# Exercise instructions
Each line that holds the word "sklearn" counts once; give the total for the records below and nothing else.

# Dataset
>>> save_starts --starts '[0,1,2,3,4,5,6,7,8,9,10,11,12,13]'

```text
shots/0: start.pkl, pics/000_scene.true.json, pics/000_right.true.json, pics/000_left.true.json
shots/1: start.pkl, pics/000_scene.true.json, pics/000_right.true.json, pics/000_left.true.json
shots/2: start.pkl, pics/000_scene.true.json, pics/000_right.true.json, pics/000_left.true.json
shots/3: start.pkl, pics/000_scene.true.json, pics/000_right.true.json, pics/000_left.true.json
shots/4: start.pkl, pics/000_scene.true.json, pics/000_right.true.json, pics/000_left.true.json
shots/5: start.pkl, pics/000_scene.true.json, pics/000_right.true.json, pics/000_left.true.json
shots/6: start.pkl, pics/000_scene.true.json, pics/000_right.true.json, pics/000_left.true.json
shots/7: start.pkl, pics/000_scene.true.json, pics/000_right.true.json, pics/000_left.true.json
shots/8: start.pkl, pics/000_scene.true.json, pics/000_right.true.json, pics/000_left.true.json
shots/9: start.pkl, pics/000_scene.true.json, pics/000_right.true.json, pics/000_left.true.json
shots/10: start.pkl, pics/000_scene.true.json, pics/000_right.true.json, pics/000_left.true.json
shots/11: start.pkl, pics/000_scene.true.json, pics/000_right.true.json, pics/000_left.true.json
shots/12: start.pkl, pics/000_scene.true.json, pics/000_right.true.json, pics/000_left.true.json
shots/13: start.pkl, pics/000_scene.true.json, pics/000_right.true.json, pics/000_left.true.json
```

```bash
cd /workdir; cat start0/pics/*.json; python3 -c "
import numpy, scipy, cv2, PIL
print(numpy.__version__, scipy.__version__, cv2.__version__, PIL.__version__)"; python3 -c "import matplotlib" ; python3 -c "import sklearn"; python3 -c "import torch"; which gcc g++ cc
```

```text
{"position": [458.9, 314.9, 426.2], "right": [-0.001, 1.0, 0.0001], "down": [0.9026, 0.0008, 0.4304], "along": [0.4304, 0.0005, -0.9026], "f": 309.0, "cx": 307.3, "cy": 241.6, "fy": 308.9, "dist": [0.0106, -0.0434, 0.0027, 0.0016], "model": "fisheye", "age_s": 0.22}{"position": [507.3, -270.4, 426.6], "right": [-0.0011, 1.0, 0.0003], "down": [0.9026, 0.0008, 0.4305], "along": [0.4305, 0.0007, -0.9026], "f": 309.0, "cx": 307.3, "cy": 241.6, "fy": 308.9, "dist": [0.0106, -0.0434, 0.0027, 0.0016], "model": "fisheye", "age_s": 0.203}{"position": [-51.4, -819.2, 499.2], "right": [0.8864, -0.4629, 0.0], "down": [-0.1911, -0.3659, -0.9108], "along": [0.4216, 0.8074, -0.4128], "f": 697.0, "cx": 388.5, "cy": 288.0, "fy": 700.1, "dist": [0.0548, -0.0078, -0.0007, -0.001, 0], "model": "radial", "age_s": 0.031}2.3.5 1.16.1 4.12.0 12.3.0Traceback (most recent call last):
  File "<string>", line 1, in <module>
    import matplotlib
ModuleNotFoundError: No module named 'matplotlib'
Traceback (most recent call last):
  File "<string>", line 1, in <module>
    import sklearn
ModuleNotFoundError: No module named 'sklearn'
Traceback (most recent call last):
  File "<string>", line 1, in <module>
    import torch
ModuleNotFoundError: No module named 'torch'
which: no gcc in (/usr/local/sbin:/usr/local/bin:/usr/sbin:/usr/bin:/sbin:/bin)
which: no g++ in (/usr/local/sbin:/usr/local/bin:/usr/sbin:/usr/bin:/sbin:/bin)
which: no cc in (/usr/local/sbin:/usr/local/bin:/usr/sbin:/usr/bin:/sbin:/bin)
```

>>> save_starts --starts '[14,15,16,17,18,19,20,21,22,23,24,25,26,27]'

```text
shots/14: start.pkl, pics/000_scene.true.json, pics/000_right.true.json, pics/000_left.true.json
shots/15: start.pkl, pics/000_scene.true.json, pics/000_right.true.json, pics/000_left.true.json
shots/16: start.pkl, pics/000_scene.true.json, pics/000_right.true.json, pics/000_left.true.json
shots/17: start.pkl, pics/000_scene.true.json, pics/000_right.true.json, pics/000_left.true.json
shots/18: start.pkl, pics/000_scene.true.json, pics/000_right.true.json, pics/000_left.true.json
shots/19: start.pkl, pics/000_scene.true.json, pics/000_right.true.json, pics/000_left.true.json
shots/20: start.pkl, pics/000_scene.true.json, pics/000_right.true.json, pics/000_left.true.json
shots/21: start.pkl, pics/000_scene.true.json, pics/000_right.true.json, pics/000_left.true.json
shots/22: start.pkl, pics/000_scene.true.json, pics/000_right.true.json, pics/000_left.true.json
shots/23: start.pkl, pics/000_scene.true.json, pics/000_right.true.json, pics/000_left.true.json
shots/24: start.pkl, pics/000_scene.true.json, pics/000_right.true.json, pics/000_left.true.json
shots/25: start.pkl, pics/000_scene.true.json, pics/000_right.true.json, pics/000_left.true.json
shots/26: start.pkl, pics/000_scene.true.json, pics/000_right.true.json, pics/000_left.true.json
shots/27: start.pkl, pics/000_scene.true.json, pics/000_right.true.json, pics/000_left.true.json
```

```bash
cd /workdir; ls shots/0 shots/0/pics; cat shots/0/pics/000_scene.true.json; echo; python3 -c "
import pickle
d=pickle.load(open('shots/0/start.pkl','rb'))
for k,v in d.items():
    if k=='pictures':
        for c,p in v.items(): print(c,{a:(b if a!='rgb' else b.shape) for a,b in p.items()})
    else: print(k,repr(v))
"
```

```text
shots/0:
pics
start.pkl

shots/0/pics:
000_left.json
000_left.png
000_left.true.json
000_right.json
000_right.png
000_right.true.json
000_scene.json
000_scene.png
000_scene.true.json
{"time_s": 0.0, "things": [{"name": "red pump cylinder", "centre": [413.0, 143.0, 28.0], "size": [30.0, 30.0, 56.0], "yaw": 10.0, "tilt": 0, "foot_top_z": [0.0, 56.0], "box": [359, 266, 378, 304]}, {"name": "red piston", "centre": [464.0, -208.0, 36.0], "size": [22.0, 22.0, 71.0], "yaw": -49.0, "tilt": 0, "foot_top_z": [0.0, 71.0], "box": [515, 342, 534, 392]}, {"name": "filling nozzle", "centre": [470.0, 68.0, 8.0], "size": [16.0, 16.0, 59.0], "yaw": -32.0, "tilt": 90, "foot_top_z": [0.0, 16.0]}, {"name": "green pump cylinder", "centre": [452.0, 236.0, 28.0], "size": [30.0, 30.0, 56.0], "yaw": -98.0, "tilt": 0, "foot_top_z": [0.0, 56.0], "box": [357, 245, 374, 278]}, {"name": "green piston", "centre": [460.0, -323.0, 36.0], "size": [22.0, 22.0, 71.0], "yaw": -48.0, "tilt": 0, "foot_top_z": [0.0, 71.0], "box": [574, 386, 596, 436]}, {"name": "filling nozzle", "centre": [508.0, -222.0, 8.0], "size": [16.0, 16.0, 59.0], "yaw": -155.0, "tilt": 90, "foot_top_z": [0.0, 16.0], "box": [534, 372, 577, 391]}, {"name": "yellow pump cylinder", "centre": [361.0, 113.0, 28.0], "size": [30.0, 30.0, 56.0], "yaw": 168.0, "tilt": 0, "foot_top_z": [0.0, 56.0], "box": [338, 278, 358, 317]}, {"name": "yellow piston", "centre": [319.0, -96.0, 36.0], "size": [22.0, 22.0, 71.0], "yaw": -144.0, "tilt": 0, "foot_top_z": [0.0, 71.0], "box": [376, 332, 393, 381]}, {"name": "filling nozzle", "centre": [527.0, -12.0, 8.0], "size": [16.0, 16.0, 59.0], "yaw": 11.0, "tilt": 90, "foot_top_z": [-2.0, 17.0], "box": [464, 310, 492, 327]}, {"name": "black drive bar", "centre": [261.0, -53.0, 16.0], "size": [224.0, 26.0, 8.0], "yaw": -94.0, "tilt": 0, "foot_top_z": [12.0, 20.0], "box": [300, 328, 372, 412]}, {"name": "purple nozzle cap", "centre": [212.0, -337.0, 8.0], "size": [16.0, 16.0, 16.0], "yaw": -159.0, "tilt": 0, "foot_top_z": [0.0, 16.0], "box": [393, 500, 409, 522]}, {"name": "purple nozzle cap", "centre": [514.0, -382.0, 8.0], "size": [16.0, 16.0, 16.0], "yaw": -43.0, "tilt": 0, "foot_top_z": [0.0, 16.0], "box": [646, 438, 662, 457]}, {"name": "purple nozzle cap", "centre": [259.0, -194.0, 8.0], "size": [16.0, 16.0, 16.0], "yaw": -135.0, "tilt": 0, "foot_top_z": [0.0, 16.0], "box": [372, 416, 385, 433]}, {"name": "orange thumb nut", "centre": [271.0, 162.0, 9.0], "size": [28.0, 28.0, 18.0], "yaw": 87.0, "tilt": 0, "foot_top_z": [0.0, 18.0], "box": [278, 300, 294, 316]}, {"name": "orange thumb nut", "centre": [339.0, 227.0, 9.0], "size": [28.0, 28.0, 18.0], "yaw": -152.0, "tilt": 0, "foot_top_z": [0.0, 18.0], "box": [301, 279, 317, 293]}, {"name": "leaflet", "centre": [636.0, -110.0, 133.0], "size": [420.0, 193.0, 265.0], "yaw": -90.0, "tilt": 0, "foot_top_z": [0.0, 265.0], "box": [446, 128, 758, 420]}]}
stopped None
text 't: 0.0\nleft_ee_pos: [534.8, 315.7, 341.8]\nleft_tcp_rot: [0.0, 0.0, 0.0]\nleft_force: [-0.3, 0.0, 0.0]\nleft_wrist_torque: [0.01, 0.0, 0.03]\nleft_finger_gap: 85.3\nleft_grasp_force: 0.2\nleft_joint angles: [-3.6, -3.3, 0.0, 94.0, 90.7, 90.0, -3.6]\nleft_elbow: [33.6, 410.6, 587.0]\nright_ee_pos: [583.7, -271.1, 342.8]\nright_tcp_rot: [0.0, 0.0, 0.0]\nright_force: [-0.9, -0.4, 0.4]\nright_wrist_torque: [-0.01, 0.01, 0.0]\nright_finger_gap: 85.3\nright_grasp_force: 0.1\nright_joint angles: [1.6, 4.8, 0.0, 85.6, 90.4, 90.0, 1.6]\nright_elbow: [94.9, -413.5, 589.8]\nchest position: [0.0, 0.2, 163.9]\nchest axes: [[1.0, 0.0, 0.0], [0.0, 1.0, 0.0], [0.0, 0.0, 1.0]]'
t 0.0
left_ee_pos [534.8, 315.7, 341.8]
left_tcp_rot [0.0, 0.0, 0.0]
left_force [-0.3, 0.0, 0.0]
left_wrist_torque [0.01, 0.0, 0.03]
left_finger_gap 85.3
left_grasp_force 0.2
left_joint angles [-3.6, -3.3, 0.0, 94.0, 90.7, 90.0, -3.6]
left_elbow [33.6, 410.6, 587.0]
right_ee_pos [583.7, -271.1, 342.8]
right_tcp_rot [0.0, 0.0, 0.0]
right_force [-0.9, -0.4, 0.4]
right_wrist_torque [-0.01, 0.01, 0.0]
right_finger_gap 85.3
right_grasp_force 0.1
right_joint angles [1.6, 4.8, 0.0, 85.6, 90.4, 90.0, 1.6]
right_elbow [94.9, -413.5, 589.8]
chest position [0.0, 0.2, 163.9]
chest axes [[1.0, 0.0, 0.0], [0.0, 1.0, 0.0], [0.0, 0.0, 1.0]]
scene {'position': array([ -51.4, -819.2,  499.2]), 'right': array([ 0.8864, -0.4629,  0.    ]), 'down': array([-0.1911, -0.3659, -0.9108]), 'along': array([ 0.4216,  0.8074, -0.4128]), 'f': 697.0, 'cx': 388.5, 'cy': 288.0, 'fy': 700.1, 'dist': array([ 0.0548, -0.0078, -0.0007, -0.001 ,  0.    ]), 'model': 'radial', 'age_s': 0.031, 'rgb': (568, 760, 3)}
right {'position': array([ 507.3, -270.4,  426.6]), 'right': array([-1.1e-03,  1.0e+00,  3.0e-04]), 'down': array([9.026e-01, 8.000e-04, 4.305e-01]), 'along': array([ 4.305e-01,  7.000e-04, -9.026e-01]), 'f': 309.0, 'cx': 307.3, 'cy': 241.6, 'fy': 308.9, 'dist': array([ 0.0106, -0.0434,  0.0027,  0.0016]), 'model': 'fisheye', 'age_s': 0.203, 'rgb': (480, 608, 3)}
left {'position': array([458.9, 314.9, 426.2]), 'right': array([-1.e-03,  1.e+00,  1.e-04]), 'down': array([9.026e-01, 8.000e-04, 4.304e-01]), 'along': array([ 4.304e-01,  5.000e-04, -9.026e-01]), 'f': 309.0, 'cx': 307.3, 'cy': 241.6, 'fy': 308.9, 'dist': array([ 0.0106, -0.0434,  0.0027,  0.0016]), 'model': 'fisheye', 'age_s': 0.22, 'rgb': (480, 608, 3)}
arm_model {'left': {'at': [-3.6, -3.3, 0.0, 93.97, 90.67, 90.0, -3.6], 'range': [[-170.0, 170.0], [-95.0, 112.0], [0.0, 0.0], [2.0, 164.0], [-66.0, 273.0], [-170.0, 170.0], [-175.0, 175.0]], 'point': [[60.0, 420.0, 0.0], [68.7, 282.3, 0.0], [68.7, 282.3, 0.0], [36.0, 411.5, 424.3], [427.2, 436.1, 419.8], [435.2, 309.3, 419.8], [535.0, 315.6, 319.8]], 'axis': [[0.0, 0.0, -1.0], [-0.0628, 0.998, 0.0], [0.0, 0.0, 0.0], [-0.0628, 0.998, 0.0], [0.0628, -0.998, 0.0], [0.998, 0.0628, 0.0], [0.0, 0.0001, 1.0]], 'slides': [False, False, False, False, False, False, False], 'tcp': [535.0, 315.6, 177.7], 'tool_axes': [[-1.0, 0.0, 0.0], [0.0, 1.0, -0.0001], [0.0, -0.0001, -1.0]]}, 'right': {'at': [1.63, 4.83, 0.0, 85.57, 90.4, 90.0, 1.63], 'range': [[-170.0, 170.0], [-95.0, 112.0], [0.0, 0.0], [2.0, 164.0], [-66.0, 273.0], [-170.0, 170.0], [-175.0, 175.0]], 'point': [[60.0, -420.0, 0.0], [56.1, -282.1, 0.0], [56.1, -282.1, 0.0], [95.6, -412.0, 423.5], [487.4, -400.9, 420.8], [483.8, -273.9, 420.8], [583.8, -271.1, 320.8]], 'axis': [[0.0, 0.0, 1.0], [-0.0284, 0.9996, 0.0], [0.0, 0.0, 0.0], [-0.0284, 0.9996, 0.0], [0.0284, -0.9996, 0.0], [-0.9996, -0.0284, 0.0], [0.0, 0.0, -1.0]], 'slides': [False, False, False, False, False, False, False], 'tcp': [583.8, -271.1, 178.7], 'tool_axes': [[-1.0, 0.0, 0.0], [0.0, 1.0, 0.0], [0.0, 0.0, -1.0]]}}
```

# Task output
3